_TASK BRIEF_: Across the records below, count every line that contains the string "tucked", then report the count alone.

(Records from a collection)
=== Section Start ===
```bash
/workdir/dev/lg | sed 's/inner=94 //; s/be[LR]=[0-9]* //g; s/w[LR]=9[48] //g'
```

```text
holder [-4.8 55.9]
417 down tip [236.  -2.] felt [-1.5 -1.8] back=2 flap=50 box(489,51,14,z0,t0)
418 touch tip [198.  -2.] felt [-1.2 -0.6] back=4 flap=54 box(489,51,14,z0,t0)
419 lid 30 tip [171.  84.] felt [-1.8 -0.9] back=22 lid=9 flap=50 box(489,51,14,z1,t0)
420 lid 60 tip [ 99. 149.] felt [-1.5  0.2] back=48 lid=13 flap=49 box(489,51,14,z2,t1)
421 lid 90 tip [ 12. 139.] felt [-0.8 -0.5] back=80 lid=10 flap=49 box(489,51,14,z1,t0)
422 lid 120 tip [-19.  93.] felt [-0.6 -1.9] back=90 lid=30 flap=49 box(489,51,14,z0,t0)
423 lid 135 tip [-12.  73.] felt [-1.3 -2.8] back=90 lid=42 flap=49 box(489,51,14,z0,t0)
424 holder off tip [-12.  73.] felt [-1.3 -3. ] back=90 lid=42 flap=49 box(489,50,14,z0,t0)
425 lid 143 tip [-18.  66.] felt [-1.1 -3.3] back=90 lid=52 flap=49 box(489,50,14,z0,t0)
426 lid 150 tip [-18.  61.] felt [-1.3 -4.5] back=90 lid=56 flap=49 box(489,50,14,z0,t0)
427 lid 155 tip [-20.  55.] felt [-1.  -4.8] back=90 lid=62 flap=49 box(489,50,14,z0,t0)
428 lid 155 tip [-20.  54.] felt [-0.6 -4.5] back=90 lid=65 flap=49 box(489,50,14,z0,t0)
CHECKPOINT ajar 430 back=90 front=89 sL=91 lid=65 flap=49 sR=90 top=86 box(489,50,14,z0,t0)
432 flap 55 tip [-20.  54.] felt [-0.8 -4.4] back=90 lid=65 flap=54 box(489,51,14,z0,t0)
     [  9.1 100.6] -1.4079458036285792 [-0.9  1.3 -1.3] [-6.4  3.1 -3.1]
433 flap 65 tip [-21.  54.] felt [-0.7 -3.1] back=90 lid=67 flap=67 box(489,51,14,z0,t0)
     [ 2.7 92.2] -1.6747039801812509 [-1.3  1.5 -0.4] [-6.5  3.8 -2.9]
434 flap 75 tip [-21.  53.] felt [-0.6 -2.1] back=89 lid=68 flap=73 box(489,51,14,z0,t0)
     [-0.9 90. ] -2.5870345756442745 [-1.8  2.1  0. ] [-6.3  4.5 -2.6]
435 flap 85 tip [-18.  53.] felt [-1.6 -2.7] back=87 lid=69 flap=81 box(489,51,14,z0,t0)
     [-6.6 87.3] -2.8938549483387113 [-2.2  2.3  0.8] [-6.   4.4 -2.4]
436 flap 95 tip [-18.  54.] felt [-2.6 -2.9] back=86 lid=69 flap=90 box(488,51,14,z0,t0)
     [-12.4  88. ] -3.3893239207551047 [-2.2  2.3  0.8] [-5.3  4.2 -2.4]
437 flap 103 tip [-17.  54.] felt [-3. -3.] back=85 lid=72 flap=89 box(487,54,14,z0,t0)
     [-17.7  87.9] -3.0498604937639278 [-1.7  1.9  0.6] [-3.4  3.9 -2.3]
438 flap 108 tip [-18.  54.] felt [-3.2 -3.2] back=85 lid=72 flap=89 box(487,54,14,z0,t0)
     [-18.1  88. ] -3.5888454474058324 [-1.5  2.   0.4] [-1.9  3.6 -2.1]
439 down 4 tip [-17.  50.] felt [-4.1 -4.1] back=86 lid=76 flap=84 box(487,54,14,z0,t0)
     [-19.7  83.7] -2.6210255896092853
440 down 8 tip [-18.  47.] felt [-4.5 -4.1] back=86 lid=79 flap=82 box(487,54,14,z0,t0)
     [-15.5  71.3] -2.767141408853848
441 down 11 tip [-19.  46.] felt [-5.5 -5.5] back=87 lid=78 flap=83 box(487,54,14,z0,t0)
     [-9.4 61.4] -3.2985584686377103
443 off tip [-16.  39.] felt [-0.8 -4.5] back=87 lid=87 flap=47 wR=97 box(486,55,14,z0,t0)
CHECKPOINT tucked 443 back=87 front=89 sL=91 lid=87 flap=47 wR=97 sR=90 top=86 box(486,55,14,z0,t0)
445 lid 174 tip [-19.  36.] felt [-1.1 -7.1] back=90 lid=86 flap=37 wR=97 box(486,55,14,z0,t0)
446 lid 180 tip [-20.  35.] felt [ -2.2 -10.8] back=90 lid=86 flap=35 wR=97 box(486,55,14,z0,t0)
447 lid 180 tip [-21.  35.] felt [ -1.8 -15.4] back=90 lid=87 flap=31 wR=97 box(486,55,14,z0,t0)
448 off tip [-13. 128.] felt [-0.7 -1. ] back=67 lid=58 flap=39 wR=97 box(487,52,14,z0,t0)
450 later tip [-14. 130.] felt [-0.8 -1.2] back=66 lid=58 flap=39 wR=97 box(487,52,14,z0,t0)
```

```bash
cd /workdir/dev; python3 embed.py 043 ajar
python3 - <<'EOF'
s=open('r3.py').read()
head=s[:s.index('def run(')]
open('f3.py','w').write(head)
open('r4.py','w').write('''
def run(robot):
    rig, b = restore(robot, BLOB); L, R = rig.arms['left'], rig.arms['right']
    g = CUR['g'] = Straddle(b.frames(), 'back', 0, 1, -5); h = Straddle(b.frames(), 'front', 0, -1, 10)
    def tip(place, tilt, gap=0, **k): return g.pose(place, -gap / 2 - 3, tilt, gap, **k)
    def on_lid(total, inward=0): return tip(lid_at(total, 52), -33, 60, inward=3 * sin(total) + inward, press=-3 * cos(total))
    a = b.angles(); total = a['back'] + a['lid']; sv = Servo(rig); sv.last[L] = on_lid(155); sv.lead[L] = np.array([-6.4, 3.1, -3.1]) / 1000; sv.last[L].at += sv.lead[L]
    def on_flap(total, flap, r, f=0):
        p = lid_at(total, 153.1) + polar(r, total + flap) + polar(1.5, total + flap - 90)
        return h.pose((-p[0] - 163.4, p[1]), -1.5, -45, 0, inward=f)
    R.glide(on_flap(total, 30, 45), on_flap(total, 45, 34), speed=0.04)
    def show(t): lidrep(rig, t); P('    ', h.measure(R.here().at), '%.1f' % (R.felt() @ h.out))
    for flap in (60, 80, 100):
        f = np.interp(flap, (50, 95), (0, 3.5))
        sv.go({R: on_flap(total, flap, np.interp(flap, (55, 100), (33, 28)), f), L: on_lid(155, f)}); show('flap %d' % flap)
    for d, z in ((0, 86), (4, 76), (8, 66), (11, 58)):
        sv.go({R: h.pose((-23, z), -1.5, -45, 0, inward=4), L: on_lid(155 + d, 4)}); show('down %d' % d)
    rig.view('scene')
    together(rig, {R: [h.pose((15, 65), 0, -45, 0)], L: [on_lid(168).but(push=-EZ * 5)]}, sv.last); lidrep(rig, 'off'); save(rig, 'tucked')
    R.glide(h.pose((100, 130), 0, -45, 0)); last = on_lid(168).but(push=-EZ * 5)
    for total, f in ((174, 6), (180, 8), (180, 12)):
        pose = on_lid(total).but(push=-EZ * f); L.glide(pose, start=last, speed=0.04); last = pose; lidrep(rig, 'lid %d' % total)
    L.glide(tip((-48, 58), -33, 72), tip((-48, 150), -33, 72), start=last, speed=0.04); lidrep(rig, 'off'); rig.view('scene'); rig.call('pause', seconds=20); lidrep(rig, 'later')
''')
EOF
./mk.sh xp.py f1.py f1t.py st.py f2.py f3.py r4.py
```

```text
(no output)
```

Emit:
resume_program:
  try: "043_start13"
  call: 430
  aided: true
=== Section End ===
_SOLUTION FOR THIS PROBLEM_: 2